SMALL PATH LOGON,LOGOFF
LONG PATH LOGON,ALLOC,BROWSE,LOGOFF
.
.
TERM1 LU PATH=(SMALL)
TERM2 LU PATH=(LONG)
.
.
WSim executes the paths repeatedly; that is, when the terminal has executed the last deck in the path that is defined for it, it starts again with the first deck in its path. Terminals maintain their positions in the paths and are not affected by other terminals. BRANCH, CALL, and IF statements can be used to alter linear sequences of paths. The order in which WSim executes decks in any path can be certain, random, or based on probability distribution.
WSim can generate messages with controlled intermessage delays. This configuration can be used to simulate the delays of real operators as they view the window, think about the information, or enter more data. Intermessage delays can be defined for the entire network, a specific resource, or even on a message-by-message basis.
Before you create message generation decks, the transactions to be tested should be thoroughly analyzed. All steps should be listed.
Methods for creating message decks
WSim provides the following methods for creating message generation decks:
•Directly written message generation statements
•Programs in Structured Translator Language (STL)
•Use of one of the script-generating utilities that are provided with WSim to convert captured data traces
WSim provides the following script-generating utilities:
•Interactive Data Capture (can produce STL programs)
•Script Generator utility
•SNA 3270 Reformatter Utility
The method that used depends on what is being tested and on the following factors:
•Familiarity with WSim
•What kinds of messages are sent to the system under test by WSim
It makes sense to trace actual system activity and use the Script Generator utility to convert the trace records if the test involves simulating a number of real users who are using an application.
Some or all of the methods might be used when real tests are prepared.
Writing message generation statements
Knowledge of message generation statements is important when the output from the STL translator is interpreted, when the script generation utilities are used, and when the scripts are debugged.
The message generation statements must be coded manually in the following situations:
•When the output from one of the script generation utilities is modified
•When more message generation decks in a script that is produced by the STL Translator or one of the script generation utilities are added
•When some special types of messages or special conditions in an SNA network are added
•When existing message generation decks are modified
The syntax for message generation statements is similar to that for network definition statements.
Use the preprocessor to check the syntax and store message generation statements in data sets for use in simulations.
Using STL and the STL Translator
STL is a high-level, structured programming language that can be used to create message generation decks and define terminals and devices to be simulated by WSim. STL uses constants, variables, expressions, and structured control statements.
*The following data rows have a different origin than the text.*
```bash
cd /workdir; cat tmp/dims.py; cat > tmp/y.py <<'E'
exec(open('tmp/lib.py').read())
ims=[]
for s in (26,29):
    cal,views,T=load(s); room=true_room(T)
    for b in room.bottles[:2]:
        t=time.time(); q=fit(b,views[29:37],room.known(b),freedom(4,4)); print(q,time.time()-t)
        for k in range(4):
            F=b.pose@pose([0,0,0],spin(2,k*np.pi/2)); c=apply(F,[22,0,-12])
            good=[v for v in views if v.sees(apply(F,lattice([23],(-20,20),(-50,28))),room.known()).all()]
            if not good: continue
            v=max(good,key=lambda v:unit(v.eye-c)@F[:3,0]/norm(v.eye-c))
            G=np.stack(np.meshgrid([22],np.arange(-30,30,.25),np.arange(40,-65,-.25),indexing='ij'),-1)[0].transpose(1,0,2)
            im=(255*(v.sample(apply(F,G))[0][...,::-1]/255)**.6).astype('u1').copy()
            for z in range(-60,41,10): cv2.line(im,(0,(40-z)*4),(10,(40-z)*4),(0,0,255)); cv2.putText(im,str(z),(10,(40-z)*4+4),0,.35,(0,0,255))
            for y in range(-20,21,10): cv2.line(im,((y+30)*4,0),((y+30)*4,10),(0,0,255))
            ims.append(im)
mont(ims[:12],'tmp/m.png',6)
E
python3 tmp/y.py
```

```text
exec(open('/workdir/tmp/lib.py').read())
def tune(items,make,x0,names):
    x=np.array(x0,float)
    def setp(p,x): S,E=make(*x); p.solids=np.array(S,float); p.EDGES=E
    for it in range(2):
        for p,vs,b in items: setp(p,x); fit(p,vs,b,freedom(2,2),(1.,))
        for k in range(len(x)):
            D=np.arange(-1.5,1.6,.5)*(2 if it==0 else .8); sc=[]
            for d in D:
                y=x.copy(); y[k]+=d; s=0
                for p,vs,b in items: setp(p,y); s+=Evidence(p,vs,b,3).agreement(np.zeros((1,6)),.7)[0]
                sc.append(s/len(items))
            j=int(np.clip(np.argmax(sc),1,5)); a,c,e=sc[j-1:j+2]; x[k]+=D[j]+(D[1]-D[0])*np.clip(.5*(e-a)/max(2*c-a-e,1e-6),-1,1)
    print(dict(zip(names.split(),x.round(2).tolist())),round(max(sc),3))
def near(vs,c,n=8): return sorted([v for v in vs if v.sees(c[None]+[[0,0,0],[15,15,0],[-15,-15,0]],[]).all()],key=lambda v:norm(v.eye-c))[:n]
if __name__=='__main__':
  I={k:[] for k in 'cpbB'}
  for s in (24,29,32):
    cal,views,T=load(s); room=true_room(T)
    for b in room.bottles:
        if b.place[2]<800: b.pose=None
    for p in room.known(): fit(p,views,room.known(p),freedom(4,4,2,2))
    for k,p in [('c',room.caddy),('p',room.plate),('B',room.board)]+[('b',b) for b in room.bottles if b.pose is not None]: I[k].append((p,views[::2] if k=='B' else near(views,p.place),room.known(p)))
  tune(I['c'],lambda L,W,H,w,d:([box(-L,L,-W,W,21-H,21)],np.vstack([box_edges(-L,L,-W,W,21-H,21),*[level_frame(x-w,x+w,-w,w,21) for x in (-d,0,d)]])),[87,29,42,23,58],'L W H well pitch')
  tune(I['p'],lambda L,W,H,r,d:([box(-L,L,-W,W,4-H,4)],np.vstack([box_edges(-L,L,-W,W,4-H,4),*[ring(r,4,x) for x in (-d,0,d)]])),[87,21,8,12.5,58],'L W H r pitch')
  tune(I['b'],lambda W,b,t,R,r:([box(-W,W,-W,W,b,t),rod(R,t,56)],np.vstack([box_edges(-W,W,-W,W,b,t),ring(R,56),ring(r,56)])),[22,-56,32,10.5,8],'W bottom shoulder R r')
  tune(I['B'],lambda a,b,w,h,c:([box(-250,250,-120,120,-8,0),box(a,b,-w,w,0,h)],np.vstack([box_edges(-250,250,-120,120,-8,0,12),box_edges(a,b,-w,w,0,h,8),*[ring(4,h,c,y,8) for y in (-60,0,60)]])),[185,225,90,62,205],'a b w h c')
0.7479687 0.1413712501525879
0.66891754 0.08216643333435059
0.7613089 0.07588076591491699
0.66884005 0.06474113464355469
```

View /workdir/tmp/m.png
An STL program is usually divided into one or more procedures. The STL Translator translates STL programs into message generation decks. Each message generation deck corresponds to one STL procedure. Network definitions can be included in STL programs.
The STL Translator invokes the preprocessor to validate and store the network definition statements.
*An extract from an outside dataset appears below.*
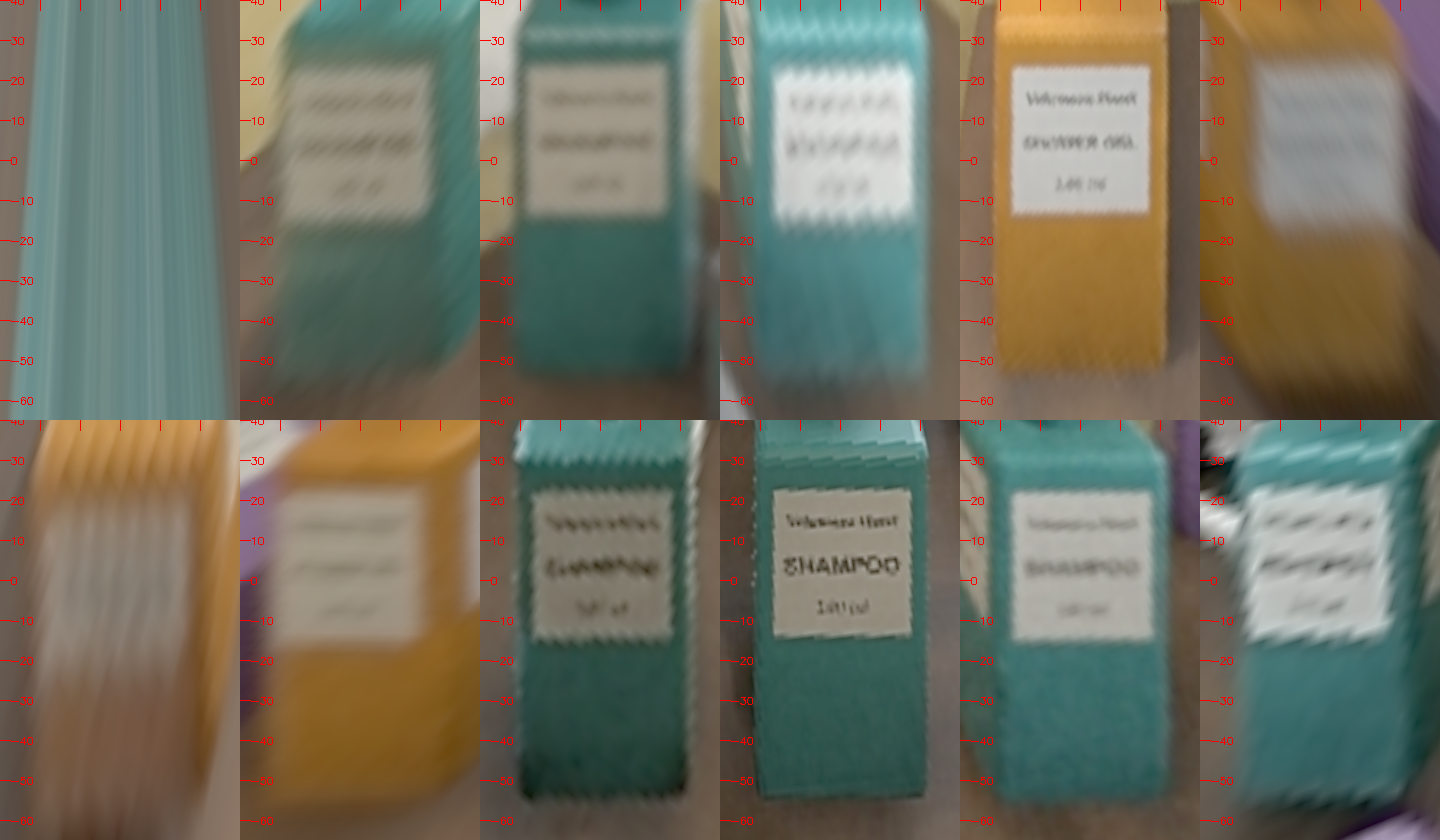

Example 3-2 shows two simple STL procedures. Procedures begin with an MSGTXT statement and end with an ENDTXT statement.
Example 3-2 Message generation decks written in STL
/* STL procedure logging terminal on to RESAPPL */
Logon: Msgtxt
Initself(‘RESAPPL’)
Endtxt
/* STL procedure testing message generation */
Tstmsg: Msgtxt
Do i = 1 to 5
Type “Hello, I expect you to respond Hi”
Transmit using PF4,
and Wait until on substr(screen,40,2) = “Hi”
End
Endtxt
The first STL procedure, LOGON, defines the text that a terminal uses to log on to an application named RESAPPL. When the second STL procedure, TSTMSG, is executed, WSim simulates a user who is typing Hello, I expect you to respond Hi and then pressing PF4 to send the message to the application. WSim waits for the application response Hi to appear at position 40 on the screen. These messages are sent five times.
The STL Translator can be started by using JCL, a TSO CLIST, or the WSim/ISPF interface.
Using the Interactive Data Capture Utility
The Interactive Data Capture Utility (IDC) ITPIDC is a host application that can capture 3270 device session data and generate scripts. A user logs on the same way as for any other VTAM application, and through it can log on to the VTAM application to be tested and perform all of the actions to be simulated by WSim. IDC that is capturing the session traffic is not apparent to the VTAM application.
From the captured session data, IDC can directly generate an STL program, WSim message generation decks, or both.
Using the script generator utility
The script generator utility creates message generation decks that are based on traces of real users who use real applications. The captured trace must be put in a specified format and sorted by resource name, date, and time. The sorted trace is used as an input for ITPSGEN, which generates the message generation decks.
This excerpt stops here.